On 24th June, 1857 Nana Sahib had permitted for the safe evacuation of the women, children and sick to Allahabad across the river Ganges. Wheeler was not very much sure of the whole process but had to accept the offer as they were short of rations.
Finally on the 27th of June, Wheeler’s garrison was allowed to move from Cawnpore. The women, children and sick climbed upon a number of thatched-roof boats with the help of some mutineers. When the boats were ready to depart, the British were attacked and shot. Soon the boats were set ablaze. The people who jumped into the waters and tried to swim to the opposite shore to save their lives were caught and hacked to death. Many people including Sir Wheeler died in this incident.

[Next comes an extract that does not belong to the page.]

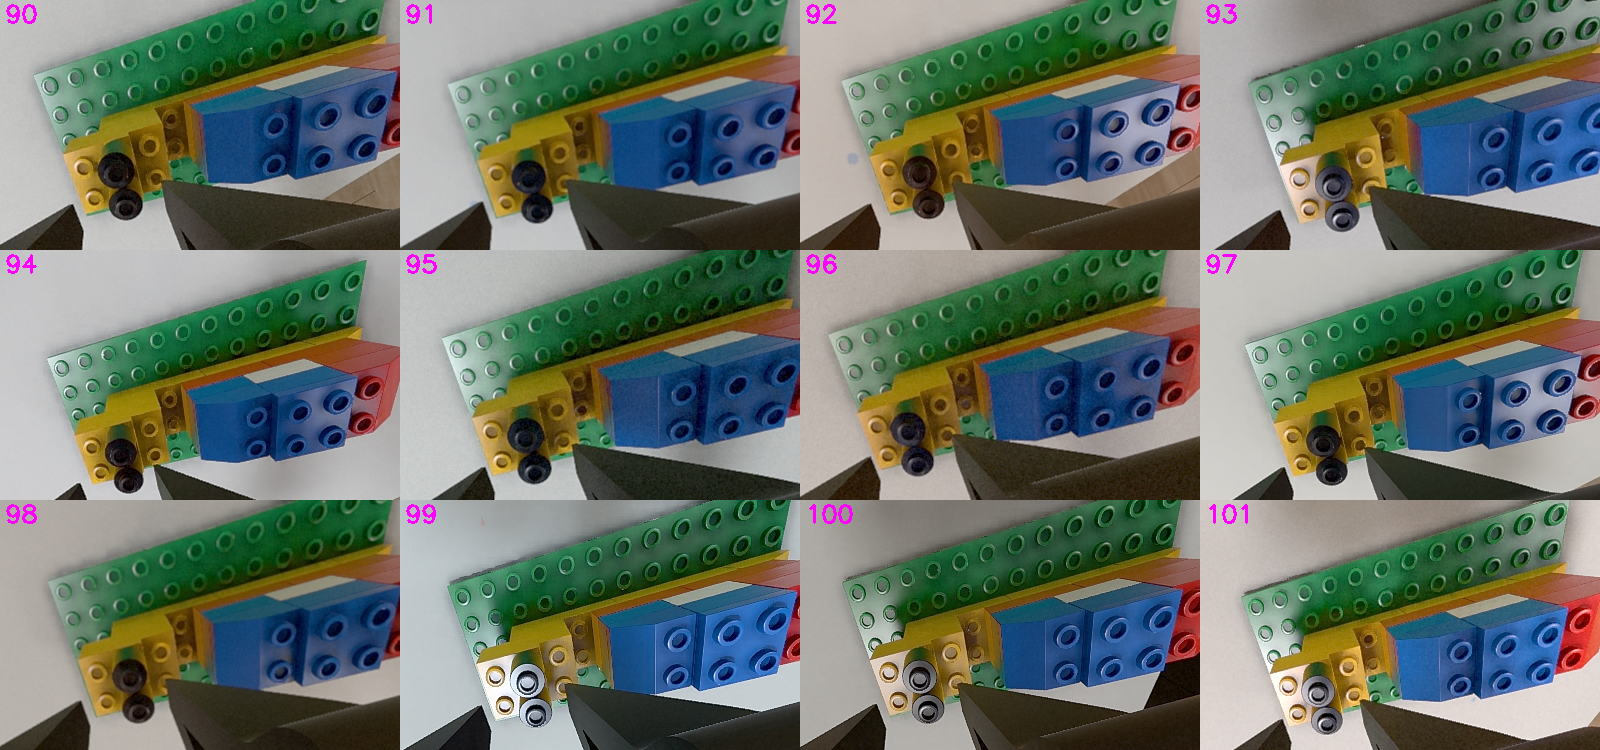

The women and children who were survived were taken to the town and incarcerated in a house called ‘Bibighar’ the House of Ladies built by an Englishman for his Indian mistress. On 15th July Nana Sahib received a news that the British troops are again on their way to capture Cawnpore. Nana Sahib who was panicked, gave an order to kill the women and children in Bibighar. They were all killed and this incident is still remembered in the history as ‘Bibighar Massacre.’
Two days later, the British under the leadership of General Sir Henry Havelock, recaptured the city of Cawnpore. However, the siege of Cawnpore had witnessed two dreadful massacres which left a black mark in the history of India.